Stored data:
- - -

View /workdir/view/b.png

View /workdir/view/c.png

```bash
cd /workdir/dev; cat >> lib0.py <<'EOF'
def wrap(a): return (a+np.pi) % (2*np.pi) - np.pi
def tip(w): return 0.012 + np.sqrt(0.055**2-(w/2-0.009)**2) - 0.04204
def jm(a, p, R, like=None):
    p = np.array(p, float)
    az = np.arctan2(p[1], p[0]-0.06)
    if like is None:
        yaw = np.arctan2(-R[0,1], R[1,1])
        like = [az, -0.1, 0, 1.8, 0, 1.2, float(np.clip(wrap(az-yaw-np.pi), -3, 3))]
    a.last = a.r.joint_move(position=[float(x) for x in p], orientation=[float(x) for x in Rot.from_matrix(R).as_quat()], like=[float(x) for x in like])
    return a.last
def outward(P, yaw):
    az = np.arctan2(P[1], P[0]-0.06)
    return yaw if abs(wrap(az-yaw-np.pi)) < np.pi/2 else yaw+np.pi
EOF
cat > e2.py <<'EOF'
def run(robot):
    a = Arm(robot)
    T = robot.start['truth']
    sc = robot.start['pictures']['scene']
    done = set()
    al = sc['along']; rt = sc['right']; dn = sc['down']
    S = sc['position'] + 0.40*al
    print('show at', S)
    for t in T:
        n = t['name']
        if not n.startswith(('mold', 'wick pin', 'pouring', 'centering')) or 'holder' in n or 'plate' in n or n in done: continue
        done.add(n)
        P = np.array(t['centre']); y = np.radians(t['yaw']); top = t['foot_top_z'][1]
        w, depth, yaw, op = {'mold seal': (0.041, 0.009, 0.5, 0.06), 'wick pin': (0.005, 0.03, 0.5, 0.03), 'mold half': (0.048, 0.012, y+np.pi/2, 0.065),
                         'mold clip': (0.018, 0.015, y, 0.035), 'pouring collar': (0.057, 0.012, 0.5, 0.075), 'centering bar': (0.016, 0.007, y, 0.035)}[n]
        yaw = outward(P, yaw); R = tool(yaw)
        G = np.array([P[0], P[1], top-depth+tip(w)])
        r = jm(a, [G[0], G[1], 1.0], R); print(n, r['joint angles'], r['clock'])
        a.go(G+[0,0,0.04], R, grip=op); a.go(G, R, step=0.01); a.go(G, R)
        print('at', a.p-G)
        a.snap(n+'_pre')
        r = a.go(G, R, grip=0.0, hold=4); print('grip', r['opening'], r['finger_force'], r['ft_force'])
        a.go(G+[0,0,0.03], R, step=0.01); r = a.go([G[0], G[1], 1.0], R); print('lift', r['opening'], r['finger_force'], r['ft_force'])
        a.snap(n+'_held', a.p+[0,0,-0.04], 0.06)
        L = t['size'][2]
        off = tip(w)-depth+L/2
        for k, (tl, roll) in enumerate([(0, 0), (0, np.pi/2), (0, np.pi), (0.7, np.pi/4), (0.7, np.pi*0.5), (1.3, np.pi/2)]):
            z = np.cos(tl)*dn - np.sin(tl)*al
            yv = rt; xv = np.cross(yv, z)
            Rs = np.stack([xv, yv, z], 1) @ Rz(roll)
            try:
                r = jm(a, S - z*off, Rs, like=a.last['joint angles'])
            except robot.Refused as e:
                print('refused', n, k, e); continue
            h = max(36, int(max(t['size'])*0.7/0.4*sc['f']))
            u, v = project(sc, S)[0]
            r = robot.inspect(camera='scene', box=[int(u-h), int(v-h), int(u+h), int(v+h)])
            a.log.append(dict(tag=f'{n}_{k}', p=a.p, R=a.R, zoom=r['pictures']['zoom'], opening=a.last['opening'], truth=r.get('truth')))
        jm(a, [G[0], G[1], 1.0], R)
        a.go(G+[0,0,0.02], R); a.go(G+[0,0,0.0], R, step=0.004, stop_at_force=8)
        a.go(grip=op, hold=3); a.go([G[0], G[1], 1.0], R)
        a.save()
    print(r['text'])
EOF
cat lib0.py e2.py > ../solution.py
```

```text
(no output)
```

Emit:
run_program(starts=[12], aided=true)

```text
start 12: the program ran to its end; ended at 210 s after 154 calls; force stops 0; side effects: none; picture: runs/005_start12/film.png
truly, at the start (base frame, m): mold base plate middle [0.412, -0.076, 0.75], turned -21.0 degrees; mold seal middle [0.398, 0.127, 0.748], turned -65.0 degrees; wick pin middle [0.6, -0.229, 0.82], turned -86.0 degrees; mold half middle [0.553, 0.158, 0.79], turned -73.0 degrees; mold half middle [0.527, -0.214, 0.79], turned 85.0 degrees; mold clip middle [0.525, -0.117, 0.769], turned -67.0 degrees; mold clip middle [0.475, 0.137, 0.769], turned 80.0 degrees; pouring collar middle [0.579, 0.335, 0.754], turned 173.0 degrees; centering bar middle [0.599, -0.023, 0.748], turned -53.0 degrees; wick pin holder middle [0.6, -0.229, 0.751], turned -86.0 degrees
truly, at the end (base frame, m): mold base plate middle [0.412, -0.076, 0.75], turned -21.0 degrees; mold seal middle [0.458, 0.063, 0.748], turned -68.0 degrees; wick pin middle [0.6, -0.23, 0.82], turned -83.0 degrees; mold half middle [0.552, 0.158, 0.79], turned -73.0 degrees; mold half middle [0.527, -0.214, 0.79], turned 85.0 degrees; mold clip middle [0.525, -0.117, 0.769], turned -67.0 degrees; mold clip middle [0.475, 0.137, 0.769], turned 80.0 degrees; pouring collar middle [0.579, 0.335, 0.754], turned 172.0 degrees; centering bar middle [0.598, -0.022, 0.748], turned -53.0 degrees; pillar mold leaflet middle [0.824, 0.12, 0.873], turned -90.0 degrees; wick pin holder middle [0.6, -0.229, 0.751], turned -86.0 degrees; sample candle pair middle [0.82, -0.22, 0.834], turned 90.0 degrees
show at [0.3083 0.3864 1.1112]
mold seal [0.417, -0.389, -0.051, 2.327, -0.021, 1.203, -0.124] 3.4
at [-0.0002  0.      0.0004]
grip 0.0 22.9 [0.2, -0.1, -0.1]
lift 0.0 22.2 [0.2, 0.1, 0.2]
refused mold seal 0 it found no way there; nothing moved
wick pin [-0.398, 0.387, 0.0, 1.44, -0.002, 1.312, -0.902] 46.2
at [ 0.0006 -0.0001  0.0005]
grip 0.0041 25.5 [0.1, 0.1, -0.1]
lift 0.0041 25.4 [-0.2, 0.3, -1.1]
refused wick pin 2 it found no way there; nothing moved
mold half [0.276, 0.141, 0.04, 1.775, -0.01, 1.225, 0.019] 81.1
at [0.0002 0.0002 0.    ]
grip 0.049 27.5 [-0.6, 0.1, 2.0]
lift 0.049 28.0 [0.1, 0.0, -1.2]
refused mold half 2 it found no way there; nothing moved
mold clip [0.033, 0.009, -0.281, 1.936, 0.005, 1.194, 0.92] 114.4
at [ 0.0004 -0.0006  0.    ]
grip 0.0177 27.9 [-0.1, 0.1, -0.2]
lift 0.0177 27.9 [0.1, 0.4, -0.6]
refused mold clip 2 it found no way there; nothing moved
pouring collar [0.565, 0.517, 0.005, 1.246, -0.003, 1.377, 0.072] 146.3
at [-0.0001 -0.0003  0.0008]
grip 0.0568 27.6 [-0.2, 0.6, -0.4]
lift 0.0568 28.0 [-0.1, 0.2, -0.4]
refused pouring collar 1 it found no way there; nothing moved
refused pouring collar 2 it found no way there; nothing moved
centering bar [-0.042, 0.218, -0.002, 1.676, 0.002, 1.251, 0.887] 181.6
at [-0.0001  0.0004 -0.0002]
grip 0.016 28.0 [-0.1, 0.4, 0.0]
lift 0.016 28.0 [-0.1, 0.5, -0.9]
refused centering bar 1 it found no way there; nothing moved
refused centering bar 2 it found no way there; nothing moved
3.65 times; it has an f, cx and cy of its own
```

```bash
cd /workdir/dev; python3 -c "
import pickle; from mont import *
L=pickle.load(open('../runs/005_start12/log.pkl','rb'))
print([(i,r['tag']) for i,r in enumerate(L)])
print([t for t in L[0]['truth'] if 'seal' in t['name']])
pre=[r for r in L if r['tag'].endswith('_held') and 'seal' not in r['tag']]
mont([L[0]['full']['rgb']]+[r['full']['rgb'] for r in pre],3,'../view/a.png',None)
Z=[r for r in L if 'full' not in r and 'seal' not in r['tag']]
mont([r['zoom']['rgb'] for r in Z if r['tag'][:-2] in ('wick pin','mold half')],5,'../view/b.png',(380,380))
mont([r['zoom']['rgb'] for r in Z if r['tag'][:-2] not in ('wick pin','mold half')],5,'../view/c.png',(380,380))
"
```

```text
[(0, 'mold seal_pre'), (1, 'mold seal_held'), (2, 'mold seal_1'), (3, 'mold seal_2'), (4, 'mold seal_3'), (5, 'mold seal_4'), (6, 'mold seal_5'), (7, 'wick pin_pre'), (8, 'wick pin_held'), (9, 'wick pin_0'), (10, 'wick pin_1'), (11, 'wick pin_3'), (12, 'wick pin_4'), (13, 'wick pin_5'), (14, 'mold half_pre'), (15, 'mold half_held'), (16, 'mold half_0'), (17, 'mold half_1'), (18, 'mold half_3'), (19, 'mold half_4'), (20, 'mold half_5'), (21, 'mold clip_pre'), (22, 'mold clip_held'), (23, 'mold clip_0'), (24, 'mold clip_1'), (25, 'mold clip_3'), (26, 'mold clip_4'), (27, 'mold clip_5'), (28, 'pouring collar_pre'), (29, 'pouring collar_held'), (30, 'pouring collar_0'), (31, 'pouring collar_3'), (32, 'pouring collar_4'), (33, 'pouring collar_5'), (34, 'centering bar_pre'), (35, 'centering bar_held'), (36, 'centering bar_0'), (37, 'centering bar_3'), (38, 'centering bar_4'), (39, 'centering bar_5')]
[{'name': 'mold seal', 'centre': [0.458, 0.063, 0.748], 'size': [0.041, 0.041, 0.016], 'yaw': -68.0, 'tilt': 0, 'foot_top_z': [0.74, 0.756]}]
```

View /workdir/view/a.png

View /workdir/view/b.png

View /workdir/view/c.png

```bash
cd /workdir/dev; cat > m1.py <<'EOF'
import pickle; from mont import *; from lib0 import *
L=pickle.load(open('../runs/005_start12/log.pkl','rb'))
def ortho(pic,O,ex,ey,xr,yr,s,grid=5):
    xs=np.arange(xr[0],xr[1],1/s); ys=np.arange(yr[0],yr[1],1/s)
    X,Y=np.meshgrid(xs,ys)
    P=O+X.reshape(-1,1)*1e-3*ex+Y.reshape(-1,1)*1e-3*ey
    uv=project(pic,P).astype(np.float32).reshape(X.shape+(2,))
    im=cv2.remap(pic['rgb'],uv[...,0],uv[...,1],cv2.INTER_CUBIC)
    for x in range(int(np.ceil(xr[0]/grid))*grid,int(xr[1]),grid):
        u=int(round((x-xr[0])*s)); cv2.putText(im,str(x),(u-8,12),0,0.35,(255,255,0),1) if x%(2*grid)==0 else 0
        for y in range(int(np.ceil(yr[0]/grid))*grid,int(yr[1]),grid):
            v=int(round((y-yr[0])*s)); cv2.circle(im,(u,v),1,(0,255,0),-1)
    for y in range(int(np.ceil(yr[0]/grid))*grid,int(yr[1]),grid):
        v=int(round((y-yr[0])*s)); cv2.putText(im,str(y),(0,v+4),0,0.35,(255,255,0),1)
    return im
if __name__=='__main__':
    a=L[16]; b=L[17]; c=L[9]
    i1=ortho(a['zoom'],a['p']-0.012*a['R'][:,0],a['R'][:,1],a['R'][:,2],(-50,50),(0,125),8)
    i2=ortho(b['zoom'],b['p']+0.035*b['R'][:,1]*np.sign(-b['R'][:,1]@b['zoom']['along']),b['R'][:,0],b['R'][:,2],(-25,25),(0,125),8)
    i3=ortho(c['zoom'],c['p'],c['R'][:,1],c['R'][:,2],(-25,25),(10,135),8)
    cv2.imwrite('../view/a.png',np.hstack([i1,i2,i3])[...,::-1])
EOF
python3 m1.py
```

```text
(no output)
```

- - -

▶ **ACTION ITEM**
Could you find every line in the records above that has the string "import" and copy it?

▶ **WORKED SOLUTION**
import pickle; from mont import *
import pickle; from mont import *; from lib0 import *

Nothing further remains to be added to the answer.